Os 10 melhores livros de 2016

Chegou a hora, pessoal. Nunca vamos parar de fazer listas. Precisamos de listas. Precisamos categorizar o que acontece com a gente. Acho que até já perdemos a birra com as listas que reinou no ano passado. Não temos como fugir delas.
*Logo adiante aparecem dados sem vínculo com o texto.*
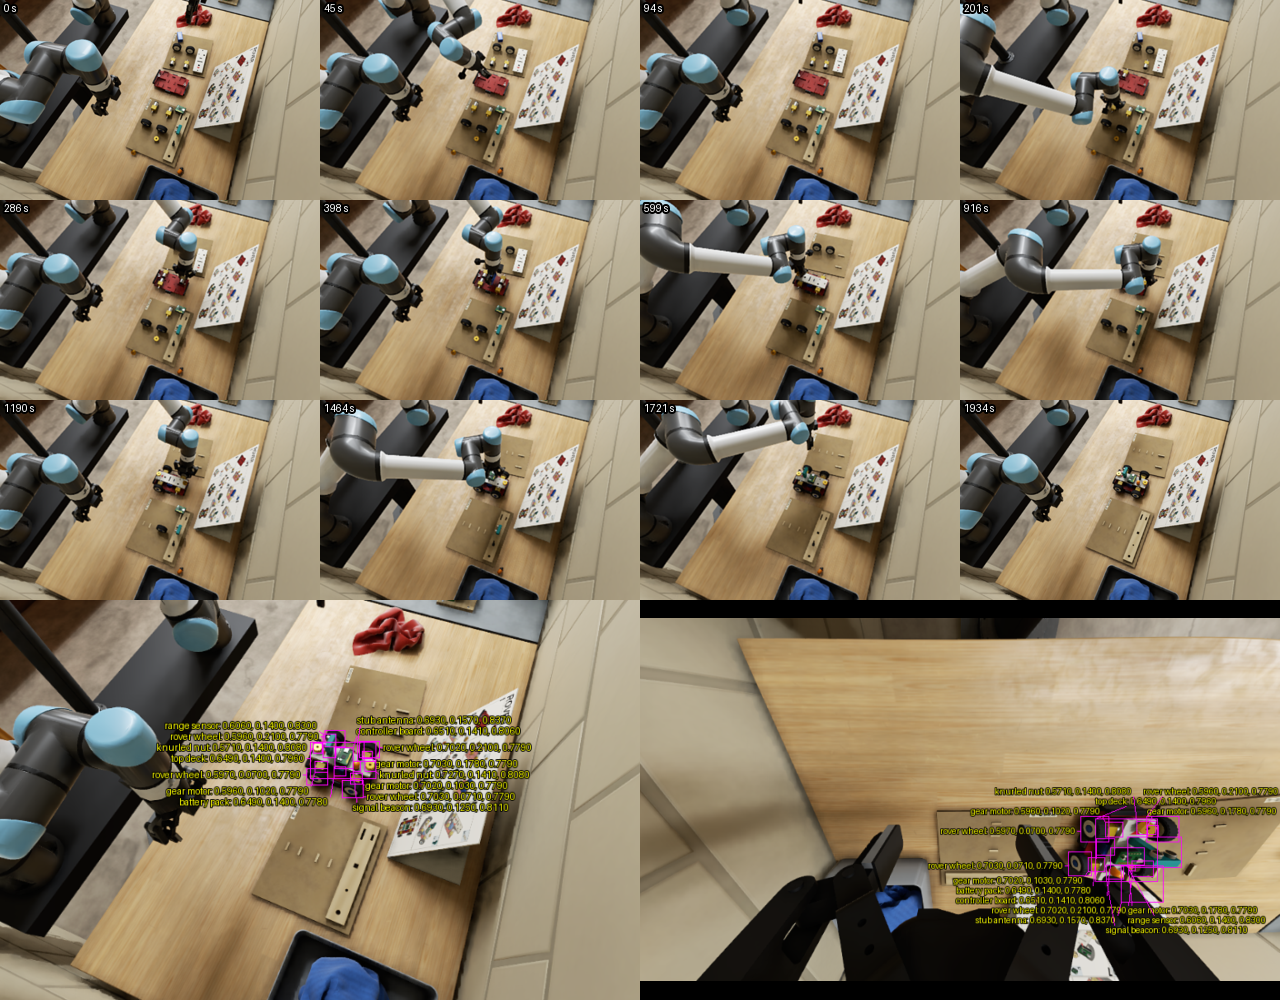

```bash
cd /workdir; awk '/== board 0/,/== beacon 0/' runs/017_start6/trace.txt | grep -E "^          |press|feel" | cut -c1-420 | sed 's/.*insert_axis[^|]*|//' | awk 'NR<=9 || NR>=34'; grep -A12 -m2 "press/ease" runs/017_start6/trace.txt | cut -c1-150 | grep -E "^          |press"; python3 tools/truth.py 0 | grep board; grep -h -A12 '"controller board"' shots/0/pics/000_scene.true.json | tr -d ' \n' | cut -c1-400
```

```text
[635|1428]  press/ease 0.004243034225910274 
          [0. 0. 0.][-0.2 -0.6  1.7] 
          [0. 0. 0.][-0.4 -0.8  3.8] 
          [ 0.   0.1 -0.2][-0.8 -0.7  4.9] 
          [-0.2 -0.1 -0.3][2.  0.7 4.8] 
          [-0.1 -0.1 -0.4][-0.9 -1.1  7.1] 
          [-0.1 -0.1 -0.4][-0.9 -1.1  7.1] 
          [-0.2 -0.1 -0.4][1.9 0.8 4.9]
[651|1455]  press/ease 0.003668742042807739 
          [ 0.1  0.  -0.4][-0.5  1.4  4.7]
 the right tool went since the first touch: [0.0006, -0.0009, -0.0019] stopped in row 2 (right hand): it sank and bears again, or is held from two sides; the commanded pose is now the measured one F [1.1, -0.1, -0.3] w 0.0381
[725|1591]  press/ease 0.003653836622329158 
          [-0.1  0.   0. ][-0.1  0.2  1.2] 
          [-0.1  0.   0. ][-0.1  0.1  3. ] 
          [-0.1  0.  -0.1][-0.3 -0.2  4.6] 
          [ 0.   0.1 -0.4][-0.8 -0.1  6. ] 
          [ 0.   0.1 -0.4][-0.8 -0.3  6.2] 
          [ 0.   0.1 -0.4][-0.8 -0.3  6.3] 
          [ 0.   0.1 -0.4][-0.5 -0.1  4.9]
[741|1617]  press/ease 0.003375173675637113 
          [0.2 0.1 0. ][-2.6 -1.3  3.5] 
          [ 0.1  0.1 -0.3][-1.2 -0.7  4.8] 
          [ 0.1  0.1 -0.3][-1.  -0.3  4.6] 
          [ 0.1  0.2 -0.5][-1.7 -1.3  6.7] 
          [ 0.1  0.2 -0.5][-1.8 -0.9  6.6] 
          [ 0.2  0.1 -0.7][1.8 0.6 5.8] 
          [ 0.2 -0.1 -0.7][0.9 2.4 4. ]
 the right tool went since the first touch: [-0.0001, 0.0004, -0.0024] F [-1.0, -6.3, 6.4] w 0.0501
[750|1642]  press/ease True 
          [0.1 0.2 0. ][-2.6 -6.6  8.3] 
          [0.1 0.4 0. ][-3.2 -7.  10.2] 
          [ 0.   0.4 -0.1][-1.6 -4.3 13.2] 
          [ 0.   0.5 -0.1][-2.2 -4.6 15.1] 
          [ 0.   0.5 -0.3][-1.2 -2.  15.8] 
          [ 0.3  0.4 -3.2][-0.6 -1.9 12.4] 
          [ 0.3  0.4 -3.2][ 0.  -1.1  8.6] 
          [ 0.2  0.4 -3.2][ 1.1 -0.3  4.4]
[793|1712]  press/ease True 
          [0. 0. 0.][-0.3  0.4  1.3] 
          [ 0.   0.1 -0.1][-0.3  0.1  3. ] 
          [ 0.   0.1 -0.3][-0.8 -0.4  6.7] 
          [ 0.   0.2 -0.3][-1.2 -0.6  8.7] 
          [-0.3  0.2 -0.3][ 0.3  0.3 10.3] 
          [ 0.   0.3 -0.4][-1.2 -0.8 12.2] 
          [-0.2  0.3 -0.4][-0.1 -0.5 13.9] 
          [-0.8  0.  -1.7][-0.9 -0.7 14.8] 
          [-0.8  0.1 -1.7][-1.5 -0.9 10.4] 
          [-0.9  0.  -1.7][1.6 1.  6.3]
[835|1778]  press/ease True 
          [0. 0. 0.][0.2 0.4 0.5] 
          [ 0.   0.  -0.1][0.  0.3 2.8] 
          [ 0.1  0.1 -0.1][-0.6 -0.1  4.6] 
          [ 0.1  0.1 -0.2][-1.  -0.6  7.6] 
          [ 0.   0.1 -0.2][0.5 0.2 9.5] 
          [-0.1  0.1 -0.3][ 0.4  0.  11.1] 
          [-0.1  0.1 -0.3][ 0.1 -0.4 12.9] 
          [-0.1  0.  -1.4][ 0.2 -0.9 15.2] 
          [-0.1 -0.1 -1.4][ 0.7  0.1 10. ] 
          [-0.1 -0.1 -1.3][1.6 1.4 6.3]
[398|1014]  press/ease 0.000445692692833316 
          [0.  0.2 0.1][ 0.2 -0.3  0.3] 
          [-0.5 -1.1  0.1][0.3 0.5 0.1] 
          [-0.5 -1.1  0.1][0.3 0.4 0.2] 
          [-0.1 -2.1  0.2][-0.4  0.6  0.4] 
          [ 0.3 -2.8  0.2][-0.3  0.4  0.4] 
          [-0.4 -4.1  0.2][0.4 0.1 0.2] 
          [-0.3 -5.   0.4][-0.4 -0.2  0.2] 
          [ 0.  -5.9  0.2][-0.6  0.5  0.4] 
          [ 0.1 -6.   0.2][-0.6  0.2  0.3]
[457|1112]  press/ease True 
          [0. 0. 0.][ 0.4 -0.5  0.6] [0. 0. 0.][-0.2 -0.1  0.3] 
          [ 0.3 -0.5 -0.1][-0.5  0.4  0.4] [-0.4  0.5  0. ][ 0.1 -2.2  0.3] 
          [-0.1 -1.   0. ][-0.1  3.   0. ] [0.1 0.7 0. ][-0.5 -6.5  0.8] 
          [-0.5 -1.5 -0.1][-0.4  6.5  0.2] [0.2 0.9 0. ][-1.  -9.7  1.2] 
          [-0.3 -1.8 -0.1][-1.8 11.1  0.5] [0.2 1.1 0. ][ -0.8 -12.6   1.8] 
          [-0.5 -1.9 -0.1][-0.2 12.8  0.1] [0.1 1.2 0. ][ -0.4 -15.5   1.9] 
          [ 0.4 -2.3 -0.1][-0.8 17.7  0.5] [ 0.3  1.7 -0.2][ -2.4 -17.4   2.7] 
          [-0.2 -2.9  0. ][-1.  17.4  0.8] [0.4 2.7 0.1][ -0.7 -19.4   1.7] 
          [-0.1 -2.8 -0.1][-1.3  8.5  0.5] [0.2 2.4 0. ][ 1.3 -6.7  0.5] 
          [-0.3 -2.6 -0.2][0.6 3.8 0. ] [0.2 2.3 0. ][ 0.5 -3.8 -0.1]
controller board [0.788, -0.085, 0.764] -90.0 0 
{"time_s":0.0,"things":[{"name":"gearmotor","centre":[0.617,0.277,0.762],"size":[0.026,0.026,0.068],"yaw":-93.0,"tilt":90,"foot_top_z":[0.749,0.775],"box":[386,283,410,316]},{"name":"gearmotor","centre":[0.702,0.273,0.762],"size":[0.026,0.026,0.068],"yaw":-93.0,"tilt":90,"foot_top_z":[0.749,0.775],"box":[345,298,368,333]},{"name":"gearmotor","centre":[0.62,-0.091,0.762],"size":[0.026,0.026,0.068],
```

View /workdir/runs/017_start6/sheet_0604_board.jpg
Na lista “vida em 2016”, eu colocaria algo como: “começou bom, aí ficou ruim, aí piorou, aí pareceu melhorar um pouco, agora não sei o que tá acontecendo”. Mas uma coisa é certa: 2016 foi um bom ano de leituras. Já começou com um destaque grande para obras escritas por mulheres – e o melhor foi notar que fiz isso inconscientemente, não baseei minhas escolhas em “esse foi escrito por uma mulher e por isso tenho que ler”. E também consegui bater minha meta de leitura no Goodreads (ok, 30 livros, até fácil comparado com aquele ano em que li 92…), pois sabemos como a vida adulta e proletária é difícil, e não é nem uma questão de ter tempo para ler, mas força de vontade mesmo. Considero isso uma vitória.

Depois dessa introdução nada animada, aqui vai a minha listinha de MELHORES LEITURAS DE 2016 (não é melhores lançamentos, é o que li de mais legal nesse ano mesmo).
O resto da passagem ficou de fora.